His instincts for making Deep Blue work are obvious from the start. Songs like “Grownups” and “Ocean” show, in some ways, the two primary competing elements in the album’s songwriting character. Black alternates between straight ahead tributes to the longstanding traditions of R&B, blues, and soul music while still aiming to upend those traditions with a risky approach to time signatures, tempo changes, and dynamics. The ultimate result is that Black has managed the impressive task of recording a much more substantive work in multiple genres without ever finding himself beholden to following one or two particular sounds each time out. While “Falling in Life” might be a funk soul potpourri of tempo shifts and deep grooves, “D.I.Y.” has less physical intentions and instead looks to invoke mood and introspection throwing slowing things down, stripping things back. There are only a handful of moments on Deep Blue that you might deem outright blues and this song is one of them. “Only One Man” is much closer to mainstream AOR rock in the sense that it makes much more pronounced use of dynamics and constructions the song from the ground up with different, interlocking sections tied together by often dramatic transitions.  

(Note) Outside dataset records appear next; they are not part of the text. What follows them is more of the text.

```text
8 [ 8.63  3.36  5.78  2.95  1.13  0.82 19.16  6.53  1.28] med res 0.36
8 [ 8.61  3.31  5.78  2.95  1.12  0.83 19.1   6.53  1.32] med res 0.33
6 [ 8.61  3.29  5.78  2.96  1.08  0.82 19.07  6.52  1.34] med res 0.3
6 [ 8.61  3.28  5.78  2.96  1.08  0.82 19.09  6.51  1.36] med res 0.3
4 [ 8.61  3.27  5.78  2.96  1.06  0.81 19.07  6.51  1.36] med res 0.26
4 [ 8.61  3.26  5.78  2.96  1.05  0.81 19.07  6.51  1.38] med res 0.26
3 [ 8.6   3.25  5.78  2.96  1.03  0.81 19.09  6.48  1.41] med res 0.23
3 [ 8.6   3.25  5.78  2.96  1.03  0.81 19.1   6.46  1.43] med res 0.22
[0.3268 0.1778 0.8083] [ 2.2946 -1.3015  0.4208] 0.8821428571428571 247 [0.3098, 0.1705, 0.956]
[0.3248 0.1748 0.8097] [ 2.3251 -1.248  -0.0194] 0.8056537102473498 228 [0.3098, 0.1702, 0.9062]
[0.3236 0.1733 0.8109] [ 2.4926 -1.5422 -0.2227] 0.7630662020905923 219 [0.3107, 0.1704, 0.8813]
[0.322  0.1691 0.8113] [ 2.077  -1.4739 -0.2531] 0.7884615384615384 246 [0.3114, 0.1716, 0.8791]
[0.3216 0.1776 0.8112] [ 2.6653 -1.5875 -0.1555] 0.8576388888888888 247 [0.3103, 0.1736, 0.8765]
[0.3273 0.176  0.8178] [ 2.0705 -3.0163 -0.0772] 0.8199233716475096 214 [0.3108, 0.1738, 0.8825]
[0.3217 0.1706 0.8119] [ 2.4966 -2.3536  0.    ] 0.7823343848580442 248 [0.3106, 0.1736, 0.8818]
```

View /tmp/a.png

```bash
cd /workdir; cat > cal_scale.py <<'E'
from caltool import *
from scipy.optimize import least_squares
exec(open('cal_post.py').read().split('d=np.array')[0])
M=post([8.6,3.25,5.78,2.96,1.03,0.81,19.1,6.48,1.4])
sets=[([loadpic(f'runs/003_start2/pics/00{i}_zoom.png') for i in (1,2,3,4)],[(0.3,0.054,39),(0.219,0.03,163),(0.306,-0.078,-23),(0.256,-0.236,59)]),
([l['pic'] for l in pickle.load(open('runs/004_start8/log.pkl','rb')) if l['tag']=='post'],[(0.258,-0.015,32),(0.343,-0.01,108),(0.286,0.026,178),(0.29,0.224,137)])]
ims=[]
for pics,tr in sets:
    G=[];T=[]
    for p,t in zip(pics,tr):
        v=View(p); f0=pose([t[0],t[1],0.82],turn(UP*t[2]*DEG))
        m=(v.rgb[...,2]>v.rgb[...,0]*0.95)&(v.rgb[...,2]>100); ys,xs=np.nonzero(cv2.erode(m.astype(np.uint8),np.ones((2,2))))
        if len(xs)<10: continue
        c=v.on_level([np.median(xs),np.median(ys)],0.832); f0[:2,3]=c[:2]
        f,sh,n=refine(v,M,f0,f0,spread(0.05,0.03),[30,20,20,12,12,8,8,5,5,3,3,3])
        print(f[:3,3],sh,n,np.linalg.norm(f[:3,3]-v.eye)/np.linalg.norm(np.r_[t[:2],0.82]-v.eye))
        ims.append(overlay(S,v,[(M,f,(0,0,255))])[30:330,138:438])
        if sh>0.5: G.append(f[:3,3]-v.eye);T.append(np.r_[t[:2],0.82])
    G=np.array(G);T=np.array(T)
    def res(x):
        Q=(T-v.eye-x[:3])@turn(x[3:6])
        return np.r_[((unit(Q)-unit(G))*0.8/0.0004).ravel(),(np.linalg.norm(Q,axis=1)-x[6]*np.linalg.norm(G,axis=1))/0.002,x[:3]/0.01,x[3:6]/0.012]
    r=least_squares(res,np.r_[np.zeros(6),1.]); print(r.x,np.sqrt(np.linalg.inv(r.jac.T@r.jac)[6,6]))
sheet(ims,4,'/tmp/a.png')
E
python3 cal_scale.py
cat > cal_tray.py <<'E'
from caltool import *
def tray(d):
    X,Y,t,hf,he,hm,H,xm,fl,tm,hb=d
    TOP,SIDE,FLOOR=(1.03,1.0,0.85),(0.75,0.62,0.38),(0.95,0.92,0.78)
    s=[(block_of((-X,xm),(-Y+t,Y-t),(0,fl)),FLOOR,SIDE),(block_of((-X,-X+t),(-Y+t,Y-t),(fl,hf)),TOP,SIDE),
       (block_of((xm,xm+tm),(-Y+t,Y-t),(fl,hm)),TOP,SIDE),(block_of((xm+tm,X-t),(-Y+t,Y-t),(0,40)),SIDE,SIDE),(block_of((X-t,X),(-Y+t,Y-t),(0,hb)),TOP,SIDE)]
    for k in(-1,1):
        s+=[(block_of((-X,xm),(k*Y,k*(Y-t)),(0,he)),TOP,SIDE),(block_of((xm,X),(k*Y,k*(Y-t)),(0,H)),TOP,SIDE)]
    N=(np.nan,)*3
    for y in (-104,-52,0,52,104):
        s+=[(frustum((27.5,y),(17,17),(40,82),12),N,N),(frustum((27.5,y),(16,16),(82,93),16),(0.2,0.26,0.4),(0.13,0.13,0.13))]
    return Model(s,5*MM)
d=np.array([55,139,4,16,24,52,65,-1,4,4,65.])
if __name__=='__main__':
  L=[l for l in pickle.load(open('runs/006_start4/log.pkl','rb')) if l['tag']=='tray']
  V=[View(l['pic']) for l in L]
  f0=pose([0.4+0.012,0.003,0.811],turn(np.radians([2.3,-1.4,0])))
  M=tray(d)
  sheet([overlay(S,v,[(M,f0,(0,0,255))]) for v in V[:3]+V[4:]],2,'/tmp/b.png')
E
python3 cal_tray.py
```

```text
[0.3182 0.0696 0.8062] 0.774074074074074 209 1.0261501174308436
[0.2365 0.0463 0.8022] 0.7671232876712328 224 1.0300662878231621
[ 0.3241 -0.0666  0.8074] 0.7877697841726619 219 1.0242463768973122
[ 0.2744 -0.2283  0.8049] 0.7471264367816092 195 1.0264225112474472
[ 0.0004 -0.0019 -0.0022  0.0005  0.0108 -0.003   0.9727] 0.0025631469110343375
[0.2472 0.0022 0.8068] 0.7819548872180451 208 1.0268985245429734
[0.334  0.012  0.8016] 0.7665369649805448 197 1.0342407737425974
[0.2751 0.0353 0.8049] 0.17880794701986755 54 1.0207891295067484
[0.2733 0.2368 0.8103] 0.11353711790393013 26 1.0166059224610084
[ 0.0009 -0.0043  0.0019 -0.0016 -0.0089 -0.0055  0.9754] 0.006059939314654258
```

“The Worst You Can Do” is cut from similar cloth and arguably enjoys much more success. The choice of opening with Black and acoustic guitar makes quite a difference in setting mood compared to earlier and later tracks on Deep Blue and the theme continues throughout the enter song. “Reason to Stay”, instead, represents the second of Deep Blue’s all out bluesy tracks. This isn’t far removed from the classic four piece format popularized by people like Howlin’ Wolf’s band or later blues rock bands, but Black’s touch never gets that heavy musically and instead merely echoes it. “Don’t Leave Louise” is the second and, arguably again, most commercial of the album’s two ballads. This isn’t necessarily a bad thing. This is certainly the most imaginative and engaging of the two songs and, ironically, less studied. The naturalness that comes across will draw a lot of attention. It’s attention well deserved for a performer and album that’s sure to reassure and surprise many. To risk cliché, Nick Black is the real deal.